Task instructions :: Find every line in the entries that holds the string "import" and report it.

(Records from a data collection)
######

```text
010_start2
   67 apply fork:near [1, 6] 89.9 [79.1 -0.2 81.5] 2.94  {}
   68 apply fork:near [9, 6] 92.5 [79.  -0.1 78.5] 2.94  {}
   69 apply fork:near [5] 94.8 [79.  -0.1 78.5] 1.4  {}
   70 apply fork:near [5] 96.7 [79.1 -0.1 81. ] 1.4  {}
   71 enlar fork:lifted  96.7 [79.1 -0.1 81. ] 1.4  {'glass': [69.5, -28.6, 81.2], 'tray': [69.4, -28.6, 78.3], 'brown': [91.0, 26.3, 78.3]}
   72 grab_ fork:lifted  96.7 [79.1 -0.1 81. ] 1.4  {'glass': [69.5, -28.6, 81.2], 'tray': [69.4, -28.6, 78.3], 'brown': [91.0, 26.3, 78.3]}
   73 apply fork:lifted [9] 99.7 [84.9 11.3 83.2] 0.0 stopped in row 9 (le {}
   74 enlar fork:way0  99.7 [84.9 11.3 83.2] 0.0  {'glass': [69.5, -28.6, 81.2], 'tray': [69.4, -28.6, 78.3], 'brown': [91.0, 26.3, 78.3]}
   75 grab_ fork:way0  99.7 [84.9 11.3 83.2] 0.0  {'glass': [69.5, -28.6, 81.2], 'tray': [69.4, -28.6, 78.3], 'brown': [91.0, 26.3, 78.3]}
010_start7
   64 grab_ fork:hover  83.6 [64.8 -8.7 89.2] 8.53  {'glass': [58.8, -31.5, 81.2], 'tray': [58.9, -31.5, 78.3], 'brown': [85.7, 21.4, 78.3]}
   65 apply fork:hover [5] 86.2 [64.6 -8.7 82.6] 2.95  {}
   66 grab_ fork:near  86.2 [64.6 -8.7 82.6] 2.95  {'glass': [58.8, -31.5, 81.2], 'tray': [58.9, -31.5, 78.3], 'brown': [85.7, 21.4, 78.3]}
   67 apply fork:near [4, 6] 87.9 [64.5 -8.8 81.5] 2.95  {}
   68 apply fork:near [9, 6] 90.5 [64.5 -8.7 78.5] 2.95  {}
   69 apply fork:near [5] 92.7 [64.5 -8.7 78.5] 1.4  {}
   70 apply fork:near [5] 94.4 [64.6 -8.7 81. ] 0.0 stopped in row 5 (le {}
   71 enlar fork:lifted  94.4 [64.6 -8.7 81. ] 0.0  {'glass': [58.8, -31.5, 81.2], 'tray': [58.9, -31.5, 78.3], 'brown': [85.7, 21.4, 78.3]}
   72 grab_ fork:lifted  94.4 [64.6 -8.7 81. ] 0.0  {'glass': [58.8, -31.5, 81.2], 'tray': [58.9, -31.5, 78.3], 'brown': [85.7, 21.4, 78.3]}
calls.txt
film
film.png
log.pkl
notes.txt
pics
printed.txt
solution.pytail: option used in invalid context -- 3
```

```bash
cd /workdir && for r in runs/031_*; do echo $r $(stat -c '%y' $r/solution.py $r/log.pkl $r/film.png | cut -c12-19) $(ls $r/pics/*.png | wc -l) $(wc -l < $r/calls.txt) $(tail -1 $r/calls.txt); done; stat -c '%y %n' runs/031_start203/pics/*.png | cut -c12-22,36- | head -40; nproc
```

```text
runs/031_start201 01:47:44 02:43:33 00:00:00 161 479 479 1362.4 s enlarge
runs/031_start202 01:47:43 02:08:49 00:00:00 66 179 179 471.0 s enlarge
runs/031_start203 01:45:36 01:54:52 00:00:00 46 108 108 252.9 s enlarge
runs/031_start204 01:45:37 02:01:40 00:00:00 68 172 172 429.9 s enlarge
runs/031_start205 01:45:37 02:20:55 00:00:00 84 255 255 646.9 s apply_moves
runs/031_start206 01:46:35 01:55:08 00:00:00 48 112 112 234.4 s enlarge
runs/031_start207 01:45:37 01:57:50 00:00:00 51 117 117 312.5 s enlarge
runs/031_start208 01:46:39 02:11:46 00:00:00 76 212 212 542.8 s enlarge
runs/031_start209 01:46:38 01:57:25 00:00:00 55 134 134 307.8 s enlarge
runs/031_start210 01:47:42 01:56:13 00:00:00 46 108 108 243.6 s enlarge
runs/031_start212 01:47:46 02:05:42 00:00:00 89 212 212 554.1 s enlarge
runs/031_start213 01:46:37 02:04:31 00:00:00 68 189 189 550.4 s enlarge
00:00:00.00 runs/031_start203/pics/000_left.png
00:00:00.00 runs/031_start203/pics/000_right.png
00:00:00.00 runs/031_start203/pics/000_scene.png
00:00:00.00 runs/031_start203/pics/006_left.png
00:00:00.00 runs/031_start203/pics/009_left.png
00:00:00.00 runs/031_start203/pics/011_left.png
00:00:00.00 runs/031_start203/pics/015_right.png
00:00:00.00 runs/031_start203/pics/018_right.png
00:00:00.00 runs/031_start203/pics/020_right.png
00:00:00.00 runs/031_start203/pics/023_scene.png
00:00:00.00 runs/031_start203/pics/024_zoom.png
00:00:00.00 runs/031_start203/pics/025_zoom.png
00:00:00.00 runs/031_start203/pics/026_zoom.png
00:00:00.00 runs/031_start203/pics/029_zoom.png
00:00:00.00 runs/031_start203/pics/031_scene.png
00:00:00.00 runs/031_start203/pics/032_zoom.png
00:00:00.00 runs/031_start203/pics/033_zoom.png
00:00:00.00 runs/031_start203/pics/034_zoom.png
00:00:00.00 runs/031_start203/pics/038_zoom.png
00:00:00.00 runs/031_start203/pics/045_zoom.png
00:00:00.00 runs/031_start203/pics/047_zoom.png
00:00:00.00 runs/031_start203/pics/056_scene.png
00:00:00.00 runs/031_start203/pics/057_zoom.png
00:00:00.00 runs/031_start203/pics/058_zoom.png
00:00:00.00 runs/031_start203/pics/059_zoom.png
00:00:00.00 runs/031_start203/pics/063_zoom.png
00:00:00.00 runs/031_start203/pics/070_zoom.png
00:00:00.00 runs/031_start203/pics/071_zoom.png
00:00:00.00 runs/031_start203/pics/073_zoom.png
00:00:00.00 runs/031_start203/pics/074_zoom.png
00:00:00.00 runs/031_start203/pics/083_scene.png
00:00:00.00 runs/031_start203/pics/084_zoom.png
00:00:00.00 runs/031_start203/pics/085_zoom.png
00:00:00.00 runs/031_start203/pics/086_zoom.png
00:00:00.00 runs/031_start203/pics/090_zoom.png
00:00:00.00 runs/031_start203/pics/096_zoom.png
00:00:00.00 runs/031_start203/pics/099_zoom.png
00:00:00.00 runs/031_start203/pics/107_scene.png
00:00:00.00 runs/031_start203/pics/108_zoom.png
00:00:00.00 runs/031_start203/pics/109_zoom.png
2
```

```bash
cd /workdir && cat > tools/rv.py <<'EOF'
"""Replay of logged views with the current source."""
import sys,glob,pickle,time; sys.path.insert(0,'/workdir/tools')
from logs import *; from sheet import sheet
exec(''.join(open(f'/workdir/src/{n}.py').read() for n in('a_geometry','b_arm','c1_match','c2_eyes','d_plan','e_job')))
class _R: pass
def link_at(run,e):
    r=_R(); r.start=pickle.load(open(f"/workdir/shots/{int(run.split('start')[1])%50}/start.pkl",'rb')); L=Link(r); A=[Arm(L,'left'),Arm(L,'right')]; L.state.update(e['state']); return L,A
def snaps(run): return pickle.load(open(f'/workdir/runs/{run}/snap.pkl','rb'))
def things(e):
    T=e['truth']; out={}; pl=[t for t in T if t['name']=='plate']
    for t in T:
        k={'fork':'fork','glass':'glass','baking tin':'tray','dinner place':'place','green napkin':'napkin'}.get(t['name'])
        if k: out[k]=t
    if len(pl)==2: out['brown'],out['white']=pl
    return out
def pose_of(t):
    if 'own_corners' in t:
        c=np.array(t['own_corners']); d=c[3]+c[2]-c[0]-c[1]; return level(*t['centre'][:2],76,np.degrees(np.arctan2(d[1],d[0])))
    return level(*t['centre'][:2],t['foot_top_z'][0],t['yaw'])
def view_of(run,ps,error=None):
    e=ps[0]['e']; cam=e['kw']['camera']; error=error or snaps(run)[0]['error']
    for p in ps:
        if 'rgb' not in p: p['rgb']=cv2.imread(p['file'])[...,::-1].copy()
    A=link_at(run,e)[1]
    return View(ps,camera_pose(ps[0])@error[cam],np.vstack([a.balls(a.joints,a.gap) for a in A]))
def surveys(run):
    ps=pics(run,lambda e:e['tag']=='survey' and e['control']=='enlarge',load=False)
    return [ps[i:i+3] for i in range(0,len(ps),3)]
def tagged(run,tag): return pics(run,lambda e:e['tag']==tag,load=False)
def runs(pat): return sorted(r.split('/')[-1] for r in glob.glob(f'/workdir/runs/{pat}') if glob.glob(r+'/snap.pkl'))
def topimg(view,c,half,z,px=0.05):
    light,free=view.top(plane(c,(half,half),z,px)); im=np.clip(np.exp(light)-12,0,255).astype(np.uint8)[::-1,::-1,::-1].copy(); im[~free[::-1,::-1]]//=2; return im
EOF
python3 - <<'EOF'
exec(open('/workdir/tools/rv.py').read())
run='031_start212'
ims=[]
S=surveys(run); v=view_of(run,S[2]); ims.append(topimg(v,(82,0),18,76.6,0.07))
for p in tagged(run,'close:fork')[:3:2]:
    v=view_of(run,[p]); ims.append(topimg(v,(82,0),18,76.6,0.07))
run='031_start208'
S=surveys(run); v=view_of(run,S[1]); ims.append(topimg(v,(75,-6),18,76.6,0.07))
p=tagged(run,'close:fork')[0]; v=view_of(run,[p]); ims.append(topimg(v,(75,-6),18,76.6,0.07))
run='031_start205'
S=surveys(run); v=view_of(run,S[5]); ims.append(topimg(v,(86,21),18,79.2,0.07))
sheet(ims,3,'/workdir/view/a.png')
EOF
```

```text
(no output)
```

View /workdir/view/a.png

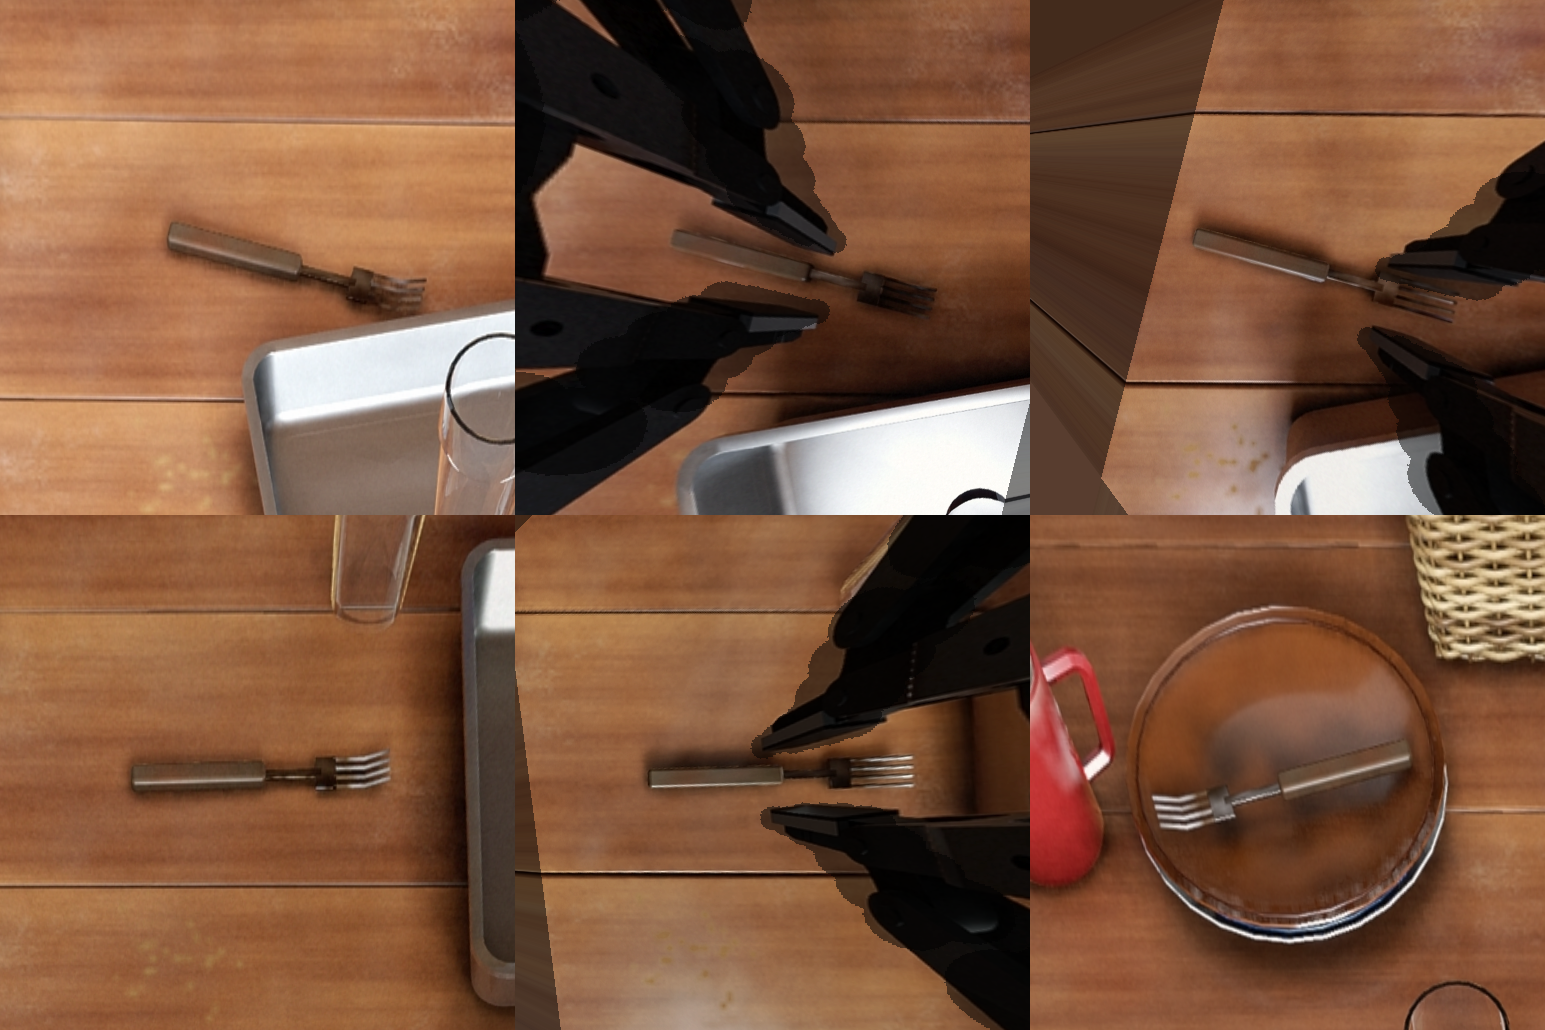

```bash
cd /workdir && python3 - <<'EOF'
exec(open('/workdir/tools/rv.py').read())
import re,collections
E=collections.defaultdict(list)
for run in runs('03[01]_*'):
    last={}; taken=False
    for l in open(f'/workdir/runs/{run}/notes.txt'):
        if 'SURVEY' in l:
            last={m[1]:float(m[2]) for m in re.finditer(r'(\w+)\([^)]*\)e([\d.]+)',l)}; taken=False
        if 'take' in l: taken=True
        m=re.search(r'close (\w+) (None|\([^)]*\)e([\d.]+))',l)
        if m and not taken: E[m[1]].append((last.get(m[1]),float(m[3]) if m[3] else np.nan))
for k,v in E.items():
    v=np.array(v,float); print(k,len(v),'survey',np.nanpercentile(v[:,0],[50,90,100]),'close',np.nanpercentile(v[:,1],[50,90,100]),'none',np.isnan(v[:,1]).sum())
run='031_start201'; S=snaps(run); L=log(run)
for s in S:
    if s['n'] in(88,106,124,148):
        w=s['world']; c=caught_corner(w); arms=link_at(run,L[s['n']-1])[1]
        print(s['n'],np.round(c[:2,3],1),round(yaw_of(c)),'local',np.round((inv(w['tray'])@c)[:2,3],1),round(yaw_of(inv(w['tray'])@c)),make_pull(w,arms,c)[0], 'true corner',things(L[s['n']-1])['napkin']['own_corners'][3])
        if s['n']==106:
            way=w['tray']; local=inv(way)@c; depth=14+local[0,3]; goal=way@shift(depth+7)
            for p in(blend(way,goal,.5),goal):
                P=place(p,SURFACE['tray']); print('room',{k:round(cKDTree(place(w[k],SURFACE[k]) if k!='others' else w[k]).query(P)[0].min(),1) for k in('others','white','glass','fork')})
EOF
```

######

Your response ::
import sys,glob,pickle,time; sys.path.insert(0,'/workdir/tools')
from logs import *; from sheet import sheet
import re,collections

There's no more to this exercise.